The studies on switching patients from tamoxifen to an AI all seem to be pointing in the same direction, so these two presentations were not surprising.
More interesting was the presentation of Abstract 14 looking at the question of whether having worse symptoms from an AI predicts better outcomes with the drug, as suggested by a study release earlier this year. The conclusion of Vared Stearns in presenting this study was that the answer is no. She concluded that doctors should not use emerging symptoms as basis for recommendations regarding continuing treatment or switching
The final presentation on AI’s that I heard today was about how to adjust for cross-over that occurred in the letrozole (Femara) v. tamoxifen trial, BIG 1-98. (Abstract 15.)

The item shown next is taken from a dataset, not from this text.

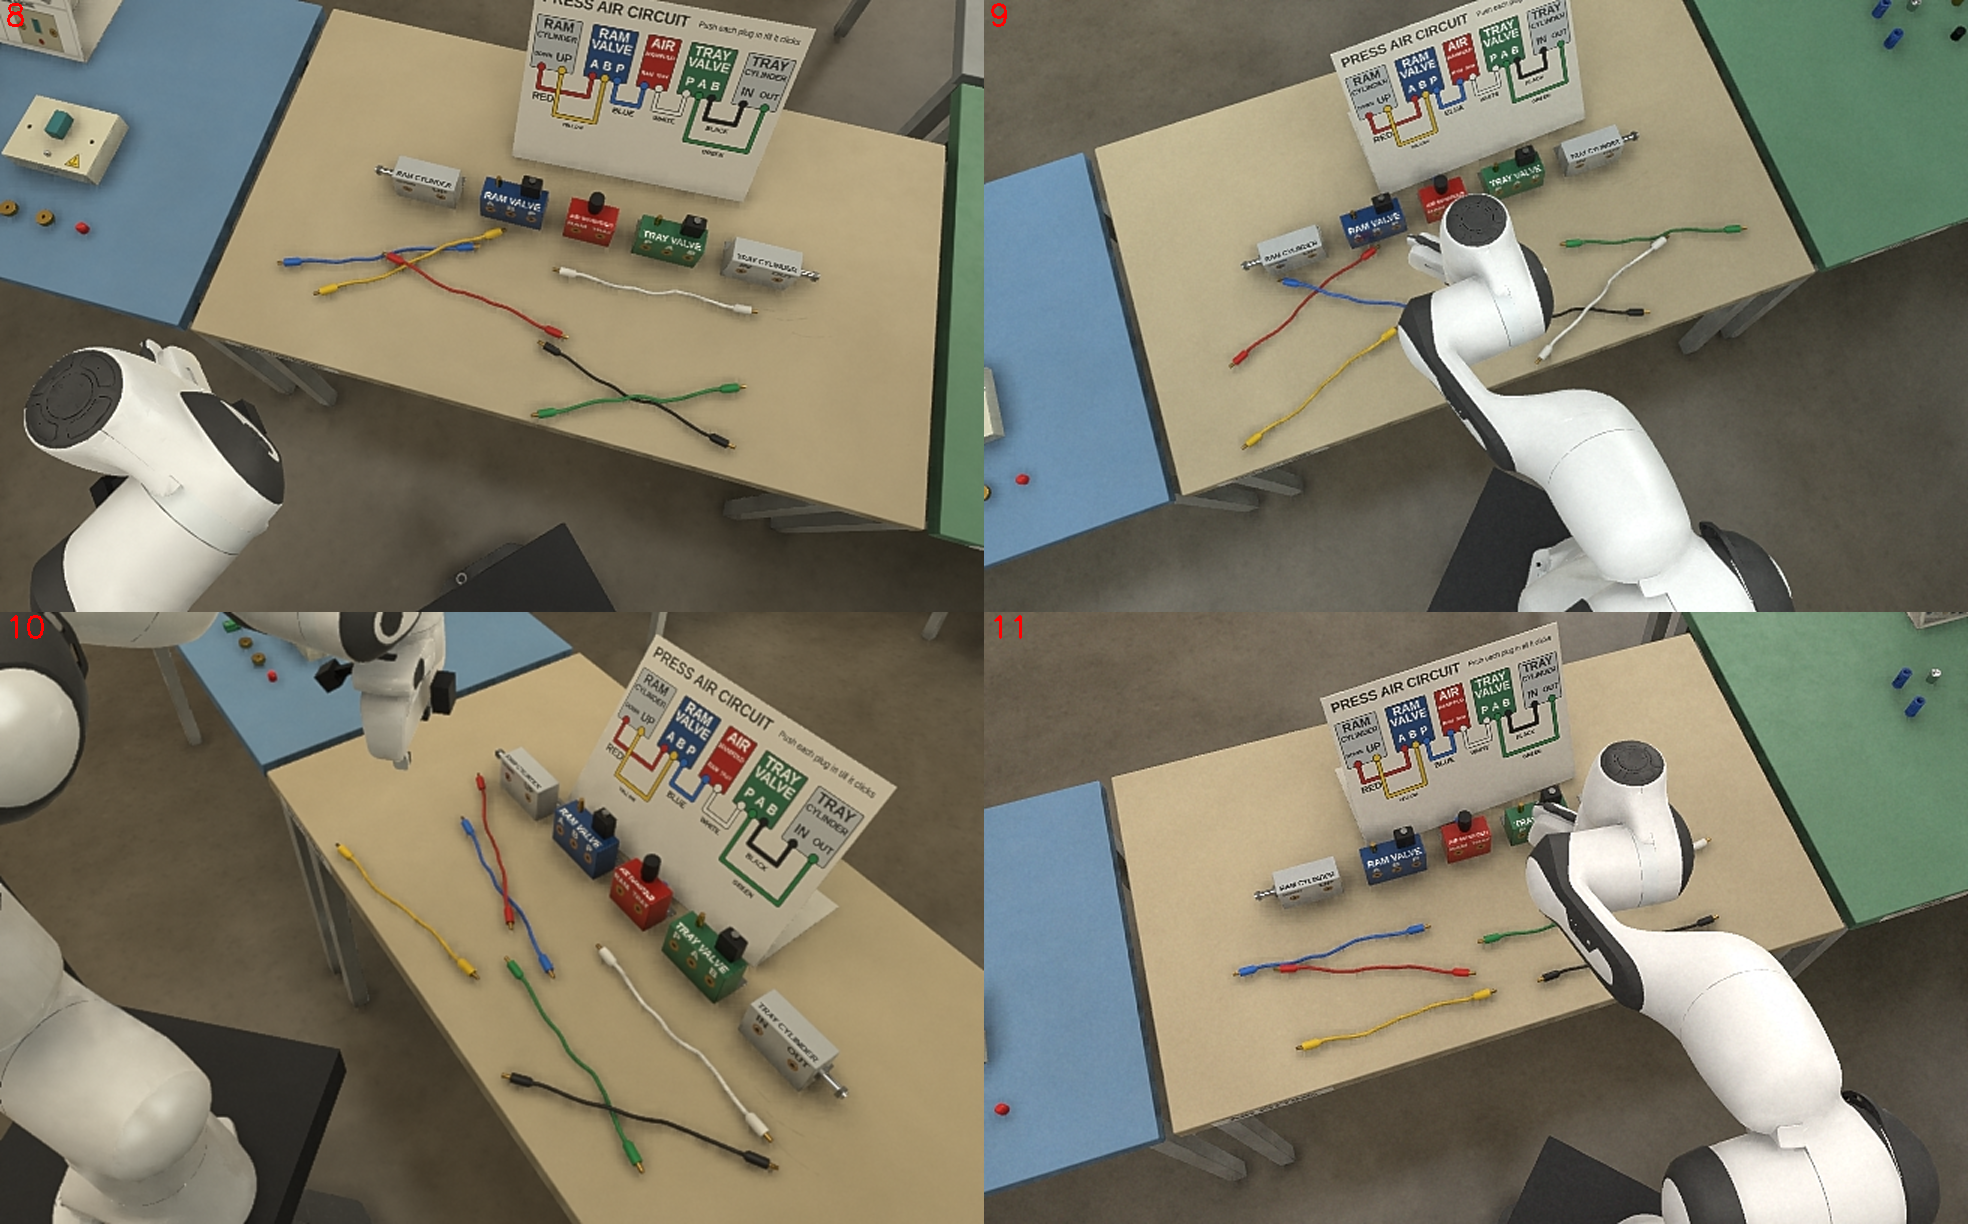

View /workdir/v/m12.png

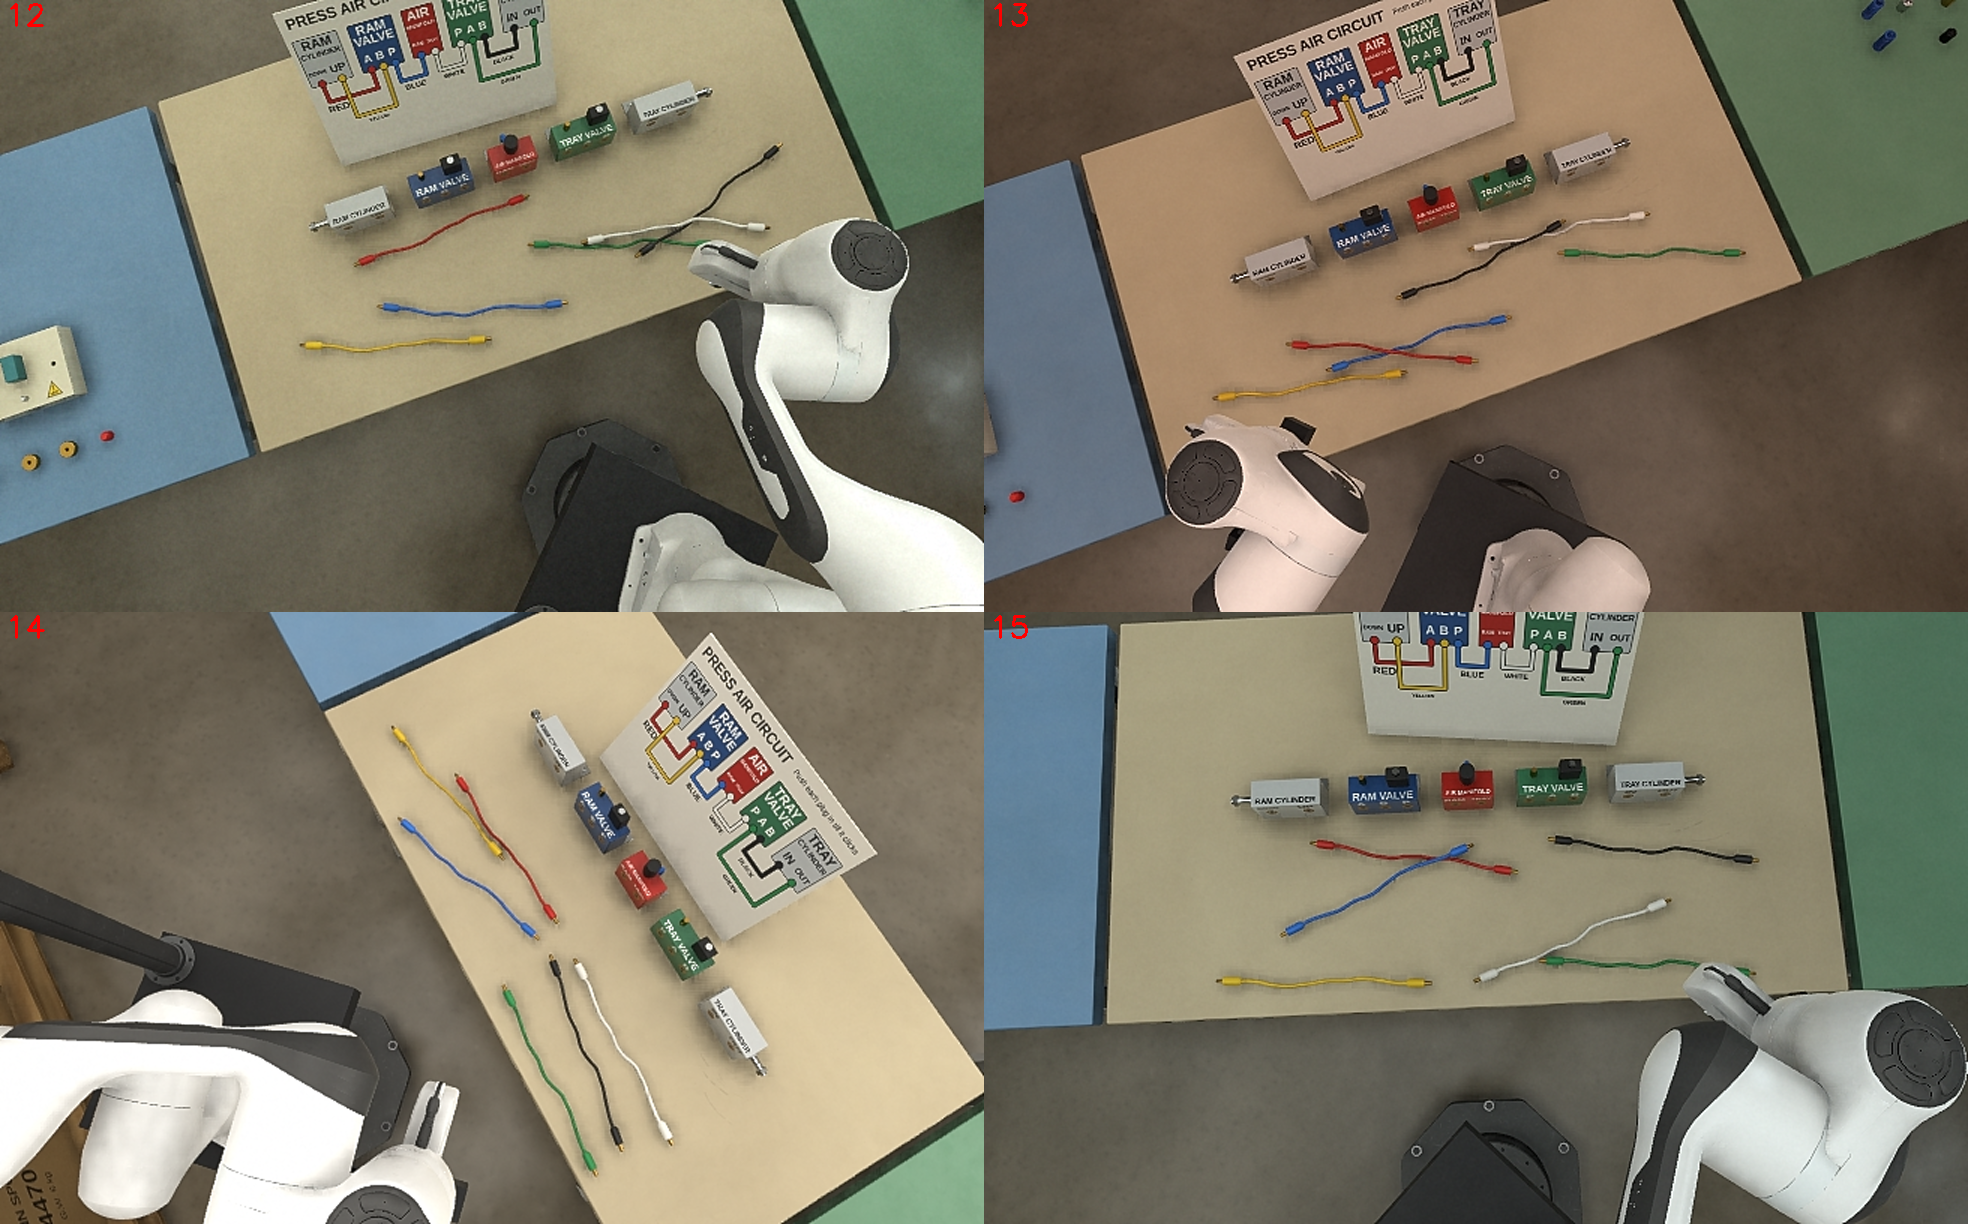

Meredith Reagan explained that selective cross-over, in which patients in the control arm are given the opportunity to take the treatment being tested, disturbs randomization and the conclusions that can be drawn from the trial.
She argued for the use of inverse probability of censoring weighted analysis (IPCW) to adjust results to get the best adjustment to control for cross-over. Using this approach still shows a statistically significant advantage for letrozole over 5 years.
Heard in the Halls
Needless to say, there’s a lot that goes on at meetings like this that isn’t about the presentations, since so much goes on in the breast cancer field.
Today, I heard to things that I thought others might want to know. One is that some members of Congress are so upset about the new USPSTF recommendations on mammography screening, that they are trying to initiate an investigation of the Task Force. When did the members of Congress become scientists and doctors? Why do they think that intimidating researchers will help advance scientific inquiry (click here for BCA’s take on the new guidelines)?
The other news is that Nancy Brinker is back as CEO of the Komen for the Cure Foundation. Seems that the most recently hired chief honcho – Hala Moddelmog has been shown the door, and the Foundation is going back to old leadership. This should be interesting, though many people think that Brinker, founder of the organization, has always called the shots.
And I heard something last night at the dinner for advocates hosted by the Alamo Breast Cancer Foundation that warmed my heart. Dr. Charles Coltman, a founder of SABCS, talked about the earliest days of this meeting, and the involvement of Rose Kushner, a fantastic activist. He described how she demanded changes in how patients were treated, and how she would sit in the front row at the meeting, and ask questions of the presenters. That spirit is largely gone from this meeting, but I remain ever hopeful that it might be regained.